One of their first projects was to have contemporary sound artists create new conceptual works with old sounds from the archive. Having the artists work within these constraints meant they were forced engage with the heritage in a different way. Music is obviously a universal access point for understanding or learning about people and cultures, but in trying to make a conceptual album the artists are forced to learn some history and try to understand the mindset of the culture where the sounds came from. Ian McDonnel of Irish outfit Lakker says “It makes you question how people act in society, and the way human beings approach any situation or problem…do they think about it in scientific or practical ways, or in a more holistic way, or look at the cultural and artistic aspects of it?” Music is such an abstract form of expression that at the end of the day these new works are also just music that anyone can enjoy. Some of them are also dance floor ready, and have been played by the likes of Aphex Twin and Paula Temple. But the deeper context is there for those looking to go a little further. What a nice surprise to find out you’re actually dancing to mechanical rhythms pulled from archival footage of flood control facilities.
- Lakker – Struggle & Emerge (submitted to Discogs by polyanthus and mr.nick)
- Various – 010 (submitted to Discogs by battgirl)
- Hatti Vatti – Szum (submitted to Discogs by bling033)
- Clap! Clap! – Dig! Delve! Damn! (submitted to Discogs by DeepDubstepVinyl)
Recognising that the culture of selecting and spinning records is woven deep into the social fabric of Europe, especially in Amsterdam, RE:VIVE’s latest project hones in on the talent of some of those local selectors. In collaboration with Red light Radio and Discogs, “From The Archive” explores the possibilities for creating new from old when you have an incredible collection, creative selectors and a comprehensive database built by a community of music nerds. This is not an algorithm. This is an old school approach to selection and curation, relying simply on the depth of knowledge of the selectors.

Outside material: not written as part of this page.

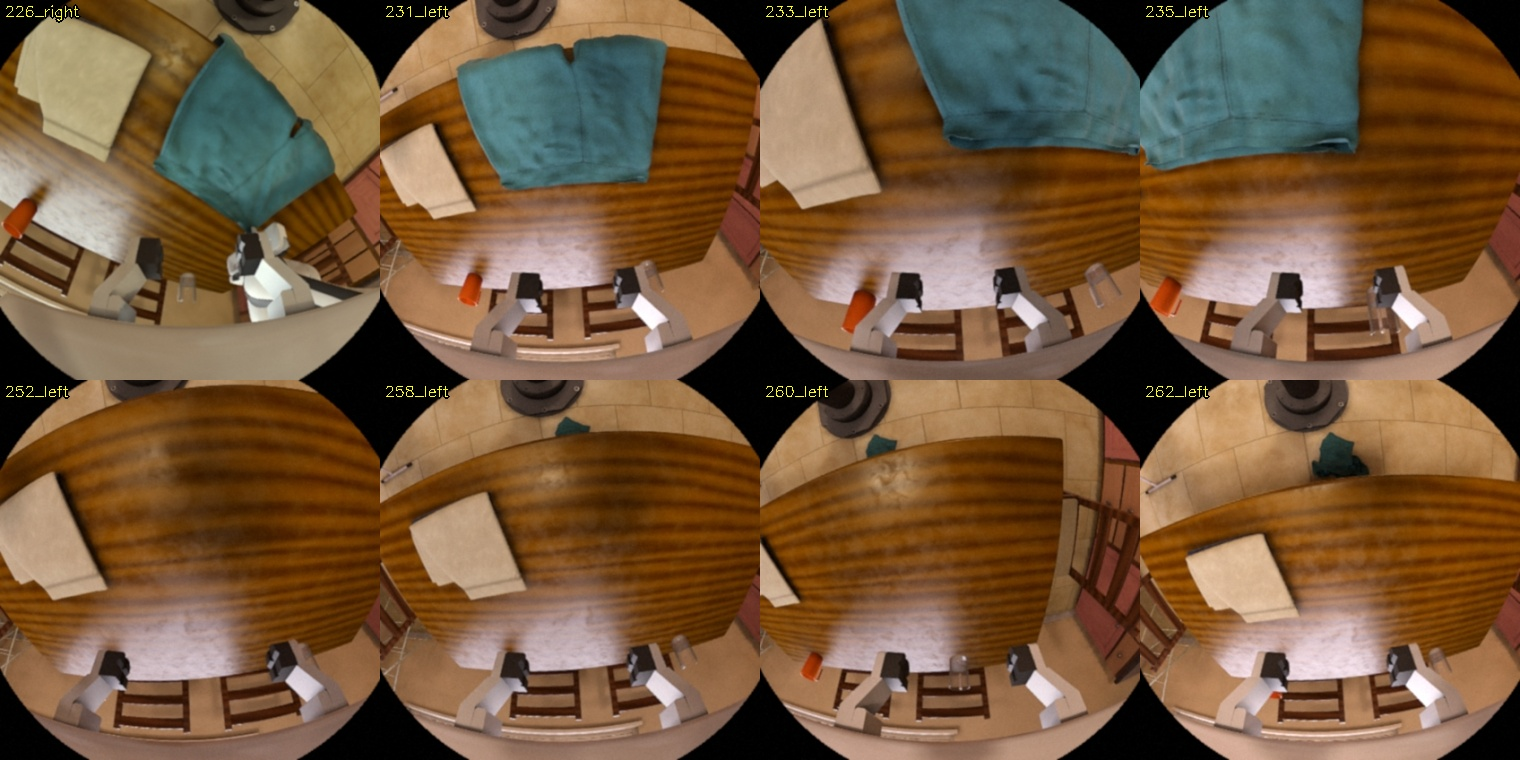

Over the past few weeks, some of Amsterdam’s finest selectors – Gilbert Cohen (AKA DJ Gilb’R), Robert Bergman, Femke Dekker (AKA Loma Doom) and Clélia Zida (AKA Kléo) – have spent a day each digging through Sound and Vision’s 300,000 strong record collection. I spent time catching up with each of them and talking about archives, activism, personal cataloguing methods, Spotify, YouTube, and the changing shape of the music landscape. You can read about their day in the archive and their selections here:
- DJ Gilb’R – runs the 22-year-old Versatile Records label
- Robert Bergman – Your favourite DJ’s favourite DJ
- Loma Doom – one of the longest running and most loved selectors on Red Light Radio
- Kléo – programs music at Café Belgique in Amsterdam
One thing that should have seemed obvious, but really stood out from talking with each of them, was the admiration they had for the people behind the archives: the people who collected and catalogued all the music and the people who find new ways to use them.
Thanks a lot to the team at Sound and Vision for holding on to all these records for so many years, and for opening the vaults to let us all have a peek. And thanks to all the Discogs Contributors that catalogued the releases, artists and labels mentioned throughout this series. Without you we wouldn’t be able to connect the dots.